Investment Consequences of the unfolding tragedy in the Middle East

Investment Consequences of the unfolding tragedy in the Middle East

The tragic incidents and unfolding human tragedy in Israel and the Gaza Strip have impacted everyone, and many people have concerns about how this could turn into a wider dispute during a period of great uncertainty in the world. Rightfully, the immediate attention of the public is directed toward the fate of individuals caught up in the conflict’s turmoil, either directly or indirectly. Even if it may seem difficult or unlikely, we can only hope that a quick peaceful solution may be found.

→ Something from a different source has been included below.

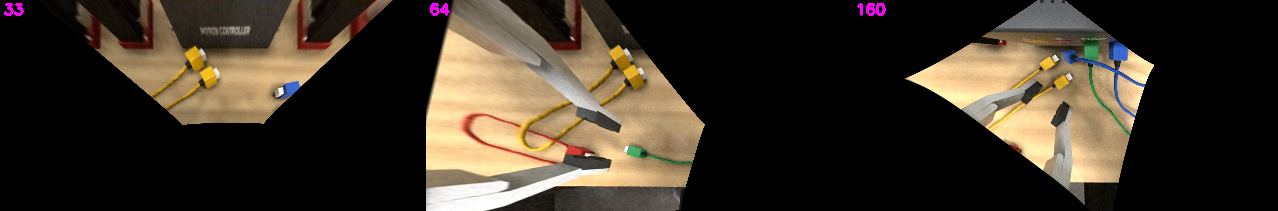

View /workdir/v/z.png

It might seem somewhat inappropriate at this point to be concerned about how current events would affect investors and their portfolios. Nevertheless, offering some reassurance may be helpful given that many people feel a great deal of anxiety over global geopolitical events, the cost of living problem, and the current landscape of politics in many nations, not least the UK and the US.

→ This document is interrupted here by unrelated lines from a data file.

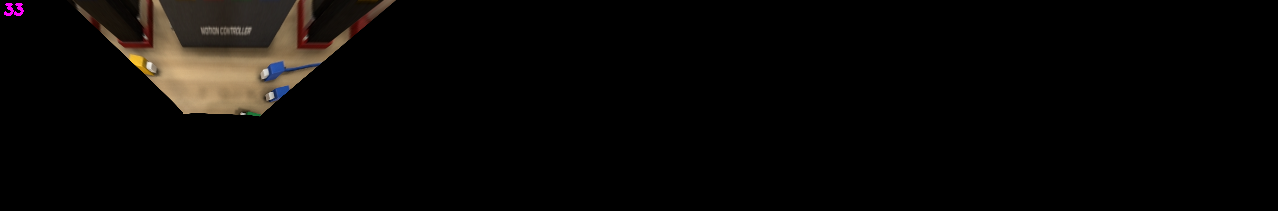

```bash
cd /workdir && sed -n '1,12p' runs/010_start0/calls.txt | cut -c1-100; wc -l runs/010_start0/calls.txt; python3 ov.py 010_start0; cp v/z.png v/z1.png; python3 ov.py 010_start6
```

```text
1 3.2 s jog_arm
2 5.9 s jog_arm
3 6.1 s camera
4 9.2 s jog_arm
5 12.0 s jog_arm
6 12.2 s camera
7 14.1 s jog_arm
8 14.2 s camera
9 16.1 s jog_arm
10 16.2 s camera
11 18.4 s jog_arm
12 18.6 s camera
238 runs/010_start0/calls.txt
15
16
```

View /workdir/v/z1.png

The Israeli stock market has dropped by almost 7% in the days following the tragic events that occurred over the weekend, in part as a result of the shekel’s depreciation in the Israeli currency. The Israeli stock market, which is categorized as a developed market, makes up just about 0.15%[1] of the global equities markets overall (developed and emerging markets combined).  As a result, the impact of the Israeli stock market on a well-diversified portfolio will be negligible. Other asset classes haven’t been significantly impacted thus far. That is the easy part.


Figure 1:  Asset class returns from 06-10-2023 to 11-10-2023

Different Asset Class returns from 06-10-2023 to 11-10-2023 consisting of Irael equity, emerging market equity, developed market equity, 1-5 year UK gilts, USD/GBP & oil.

Morningstar Direct © All rights reserved. See footnote for data uses[2]. In GBP terms.


Trying to evaluate future geopolitical, economic, and investment market scenarios, as well as their likelihood of occurring, is the hard part. The human mind tends to work overtime at this point in history, especially that of market commentators, trying to make sense of the huge interconnectedness of potential outcomes by conjuring up believable stories. These typically take the form of narratives with conditional probabilities that start with “If A happens, then the impact on B could be material, which might trigger C to fall.” In one hypothetical scenario, A = oil price rise, B = higher inflation, C = bond prices. Worrying news headlines may result.  However, what can one do with such information? The truthful answer is not very much.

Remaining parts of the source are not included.